This project is about identification the colors of cars. It is based on CNN architecture. It is implemented with using python 3.7.

Python scripts

  1. dataset_builder.py parses XML annotations and creates images in specific dirs according ImageDataGenerator and trainDataGen.flow_from_directory(...). More precisely, it cuts off sub images according bounding boxes from XML annotations and puts them in dirs, matching to few colors.
  2. color_net.py contains the CNN architecture and the main functions to train net and predict on images.
  3. test_net.py loads weights color_weights.hdf5from this (or trains net) ant tests it making videos from original images and predicted labels.
  4. image_checker.py is intended for checking annotations - is it bad or good.
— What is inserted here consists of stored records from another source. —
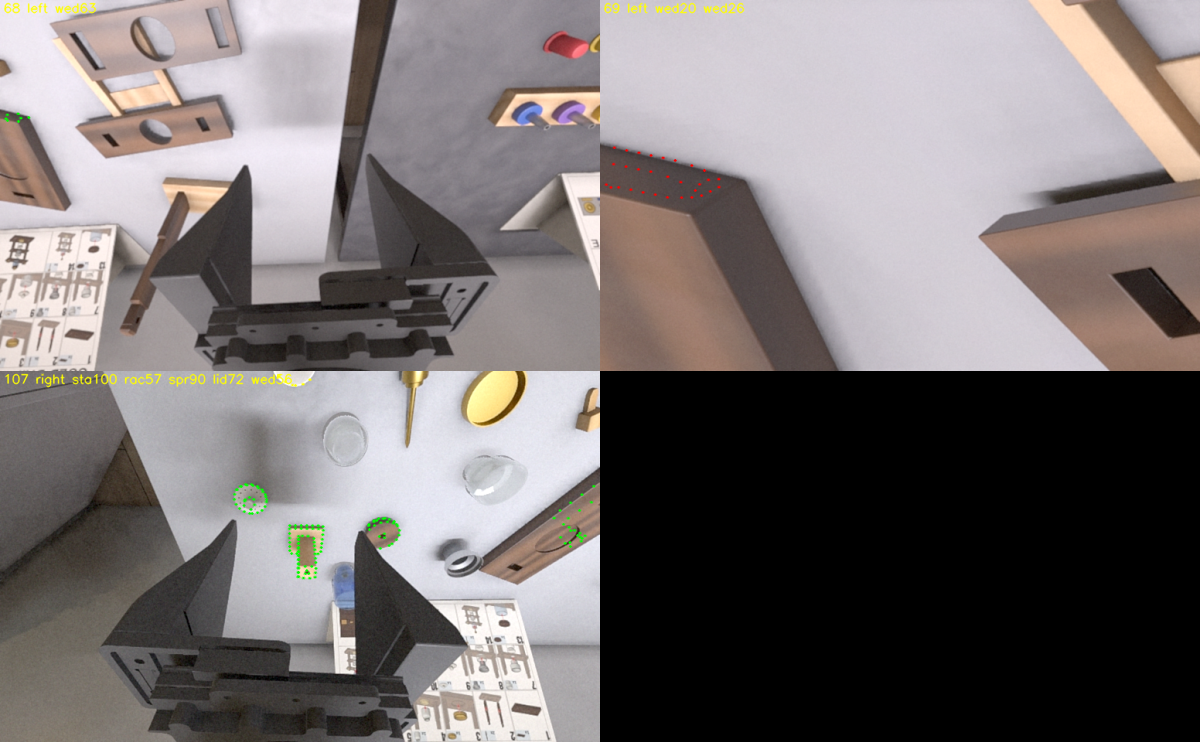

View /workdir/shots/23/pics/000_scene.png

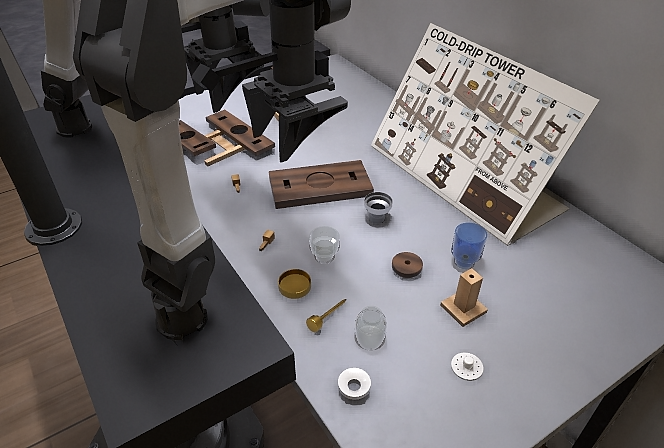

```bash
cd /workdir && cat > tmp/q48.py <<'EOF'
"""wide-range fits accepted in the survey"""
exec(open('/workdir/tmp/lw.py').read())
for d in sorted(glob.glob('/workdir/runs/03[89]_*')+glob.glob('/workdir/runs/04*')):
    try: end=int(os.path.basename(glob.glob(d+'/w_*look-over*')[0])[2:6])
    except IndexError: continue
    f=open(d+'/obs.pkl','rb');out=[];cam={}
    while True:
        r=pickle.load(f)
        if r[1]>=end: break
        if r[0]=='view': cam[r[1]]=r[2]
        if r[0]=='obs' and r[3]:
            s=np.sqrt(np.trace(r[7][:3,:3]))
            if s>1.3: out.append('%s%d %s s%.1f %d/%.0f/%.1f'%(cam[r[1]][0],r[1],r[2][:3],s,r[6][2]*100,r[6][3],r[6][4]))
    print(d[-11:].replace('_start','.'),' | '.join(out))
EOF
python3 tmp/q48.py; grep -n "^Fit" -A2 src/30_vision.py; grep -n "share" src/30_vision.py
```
It helps to detect wrong labels on the image.

Dependencies

  1. Keras 2.0.0
  2. Tensorflow 1.14.0
  3. OpenCV 4.1.0
  4. Numpy 1.16.2

Data sets

  1. 109 Коридор мойки.zip
  2. 102 Въезд из мойки в ремзону.zip

Problems

  1. Some colors (green, brown and grey) are missed at both data sets.
  2. Some annotations are distorted: bounding boxes of not cars are labeled as cars, for example: images vlcsnap-2019-08-07-22h56m06s489.png and vlcsnap-2019-08-07-23h09m17s466.png contain bad annotations. To check this just run script image_checker.py.
  3. Versions of python packages above don't allow me to save neural network to use it again. Apparently saving functions from model.save() and ModelCheckpoint() don't work. See many related issues here:

So, to see how net works use script test_net.py: it loads color_weights.hdf5 via loadWeights() (or trains the net) and then test it, producing videos with predicted colors on bounding boxes.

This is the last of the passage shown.